Cobblestone~From the United Kingdom

2023.10.29

英国コラム

コブルストーンとは丸石のこと。丸い石が敷き詰められた通りをコブルストーンストリートと呼んでいましたが、今では石畳み道全般をコブルストーンと称しているようです。日本語では石畳みの道はあまりないようですが、イギリスではよく見かけます。コブルストーンの道は舗装道路の先がけでしょうか。雨で道をぬかるみにしない、晴天が続いても埃だらけにしない、砂に敷かれた丸石は透水もして、とても環境にも配慮した道路の舗装です。

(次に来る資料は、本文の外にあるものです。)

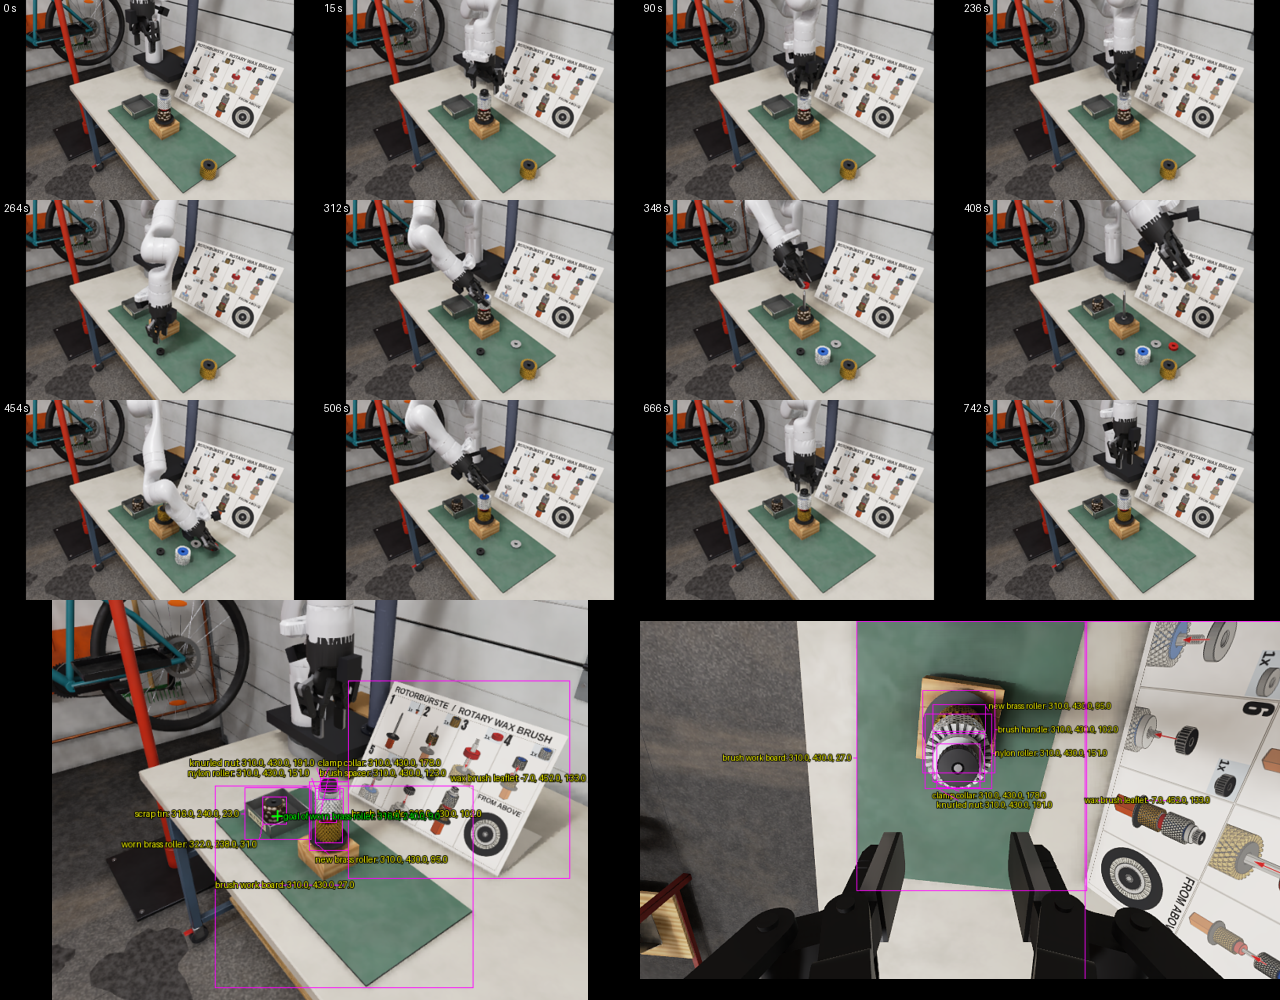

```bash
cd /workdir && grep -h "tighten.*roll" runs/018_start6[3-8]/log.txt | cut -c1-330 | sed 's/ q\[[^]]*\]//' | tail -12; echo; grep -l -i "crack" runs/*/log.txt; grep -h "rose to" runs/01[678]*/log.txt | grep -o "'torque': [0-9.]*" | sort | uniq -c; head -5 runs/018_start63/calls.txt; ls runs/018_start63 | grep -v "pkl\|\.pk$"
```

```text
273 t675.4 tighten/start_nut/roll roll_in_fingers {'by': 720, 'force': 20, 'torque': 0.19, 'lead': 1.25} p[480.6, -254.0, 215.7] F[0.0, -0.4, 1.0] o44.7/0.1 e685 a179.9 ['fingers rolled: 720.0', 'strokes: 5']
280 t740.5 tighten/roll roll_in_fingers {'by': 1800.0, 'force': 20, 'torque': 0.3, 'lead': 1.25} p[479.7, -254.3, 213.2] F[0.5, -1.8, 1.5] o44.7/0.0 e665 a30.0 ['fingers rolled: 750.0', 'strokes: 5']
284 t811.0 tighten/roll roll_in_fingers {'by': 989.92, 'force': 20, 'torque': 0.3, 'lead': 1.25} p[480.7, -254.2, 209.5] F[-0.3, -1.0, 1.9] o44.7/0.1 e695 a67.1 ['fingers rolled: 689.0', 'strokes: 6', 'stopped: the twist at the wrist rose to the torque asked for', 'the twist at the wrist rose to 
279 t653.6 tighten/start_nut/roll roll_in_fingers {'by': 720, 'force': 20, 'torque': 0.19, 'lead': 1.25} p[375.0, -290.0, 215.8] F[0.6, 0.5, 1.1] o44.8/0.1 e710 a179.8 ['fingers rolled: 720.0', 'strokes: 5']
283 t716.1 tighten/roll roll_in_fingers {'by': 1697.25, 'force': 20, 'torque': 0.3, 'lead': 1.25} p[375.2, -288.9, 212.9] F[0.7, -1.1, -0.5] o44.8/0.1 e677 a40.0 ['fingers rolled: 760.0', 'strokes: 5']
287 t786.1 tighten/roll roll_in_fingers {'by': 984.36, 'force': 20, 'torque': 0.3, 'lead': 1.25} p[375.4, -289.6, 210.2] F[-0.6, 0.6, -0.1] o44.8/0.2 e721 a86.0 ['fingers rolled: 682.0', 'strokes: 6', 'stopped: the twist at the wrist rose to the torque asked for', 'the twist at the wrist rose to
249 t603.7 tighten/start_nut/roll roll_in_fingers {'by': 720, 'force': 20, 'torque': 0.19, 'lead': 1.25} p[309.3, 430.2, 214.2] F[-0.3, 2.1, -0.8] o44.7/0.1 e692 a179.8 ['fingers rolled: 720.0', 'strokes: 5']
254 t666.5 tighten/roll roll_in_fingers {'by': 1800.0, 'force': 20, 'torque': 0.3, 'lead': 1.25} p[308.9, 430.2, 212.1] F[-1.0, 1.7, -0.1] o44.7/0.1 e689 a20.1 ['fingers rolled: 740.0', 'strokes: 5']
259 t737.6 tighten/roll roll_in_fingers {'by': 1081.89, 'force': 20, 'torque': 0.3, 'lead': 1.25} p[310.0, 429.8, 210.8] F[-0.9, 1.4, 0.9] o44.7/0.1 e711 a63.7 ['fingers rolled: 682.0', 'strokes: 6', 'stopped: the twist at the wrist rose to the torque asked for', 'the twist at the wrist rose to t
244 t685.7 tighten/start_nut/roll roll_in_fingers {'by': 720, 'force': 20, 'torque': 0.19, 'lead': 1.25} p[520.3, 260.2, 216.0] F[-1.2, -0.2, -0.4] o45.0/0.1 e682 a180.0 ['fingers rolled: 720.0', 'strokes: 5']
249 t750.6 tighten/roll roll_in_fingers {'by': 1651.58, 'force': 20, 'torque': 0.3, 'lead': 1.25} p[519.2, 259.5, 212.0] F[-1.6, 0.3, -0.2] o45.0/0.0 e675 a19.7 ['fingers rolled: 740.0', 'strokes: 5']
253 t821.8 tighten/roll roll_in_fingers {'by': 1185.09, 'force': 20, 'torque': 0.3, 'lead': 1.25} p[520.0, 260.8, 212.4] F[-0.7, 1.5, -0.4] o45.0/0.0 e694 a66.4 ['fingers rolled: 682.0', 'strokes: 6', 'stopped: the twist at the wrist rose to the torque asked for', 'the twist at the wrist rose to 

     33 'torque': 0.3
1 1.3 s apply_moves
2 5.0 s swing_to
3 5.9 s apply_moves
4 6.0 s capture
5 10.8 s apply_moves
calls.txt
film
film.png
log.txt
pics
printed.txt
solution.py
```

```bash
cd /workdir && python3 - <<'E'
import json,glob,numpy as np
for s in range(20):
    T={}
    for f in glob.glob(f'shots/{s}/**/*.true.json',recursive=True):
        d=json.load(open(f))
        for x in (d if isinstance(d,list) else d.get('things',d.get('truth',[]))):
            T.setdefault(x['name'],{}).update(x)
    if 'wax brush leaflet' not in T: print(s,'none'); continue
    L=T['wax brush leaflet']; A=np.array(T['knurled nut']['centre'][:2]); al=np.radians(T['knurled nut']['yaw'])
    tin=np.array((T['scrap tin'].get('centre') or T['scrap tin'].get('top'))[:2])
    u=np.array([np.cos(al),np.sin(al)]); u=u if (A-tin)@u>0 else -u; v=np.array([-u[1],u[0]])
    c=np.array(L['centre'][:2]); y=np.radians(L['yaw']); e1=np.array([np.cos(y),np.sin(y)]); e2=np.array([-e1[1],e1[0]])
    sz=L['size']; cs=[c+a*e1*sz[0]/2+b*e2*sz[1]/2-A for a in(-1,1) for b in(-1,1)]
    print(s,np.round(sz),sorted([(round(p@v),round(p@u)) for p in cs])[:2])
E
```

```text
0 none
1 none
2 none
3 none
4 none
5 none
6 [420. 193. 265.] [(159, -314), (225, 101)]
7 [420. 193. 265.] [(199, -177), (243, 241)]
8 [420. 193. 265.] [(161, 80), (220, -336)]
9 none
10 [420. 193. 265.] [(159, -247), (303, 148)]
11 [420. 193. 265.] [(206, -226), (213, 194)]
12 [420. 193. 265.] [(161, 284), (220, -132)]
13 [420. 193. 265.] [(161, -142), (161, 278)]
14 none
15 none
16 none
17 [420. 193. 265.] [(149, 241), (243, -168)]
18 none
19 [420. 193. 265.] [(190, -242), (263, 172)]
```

  • Cobblestone~From the United Kingdom
  • Cobblestone~From the United Kingdom

しかし馬車の時代、コブルストーンに車輪や馬の蹄が当たればその音は凄まじいものになります。その音で近づく者がわかる利点はありますが、往来の多い通りでは騒音に悩まされたことでしょう。特に丸石では馬車に乗っている者も、馬もつらかったことだと思われます。15世紀のイングランドでは、街と街が行き来する商いが増えていって、そのための道も整備されていきます。元々はローマ人たちが作り上げた石畳み道は、ヨーロッパからアメリカへと広がっていきました。

今では丸石ではなく敷石の道が残っていますが、イギリス南部の海辺のライの街のコブルストーンの坂道が有名です。中世の街がそのまま残っているライの坂町の途中には、海賊たちの根城と言われていたマーメイドインという宿屋があります。12世紀に創業し、その後15世紀に建て替えられたままの建物で今も営業しています。7つ海を制したエリザベス1世が宿泊したこともある由緒ある宿屋です。ただし由緒ある場所にはやはり、過去とのつながりがあり、さまざまな不思議な目撃、体験談は後を絶たないそうです。

ロンドンの東、ブリックレーンを訪れた時、コブルストーンの道にビールのグラスみたいなものが並んでいるホールらしきものを見つけました。これからはイギリスの街を歩く度に、足元を見ることを楽しみに歩くことにします。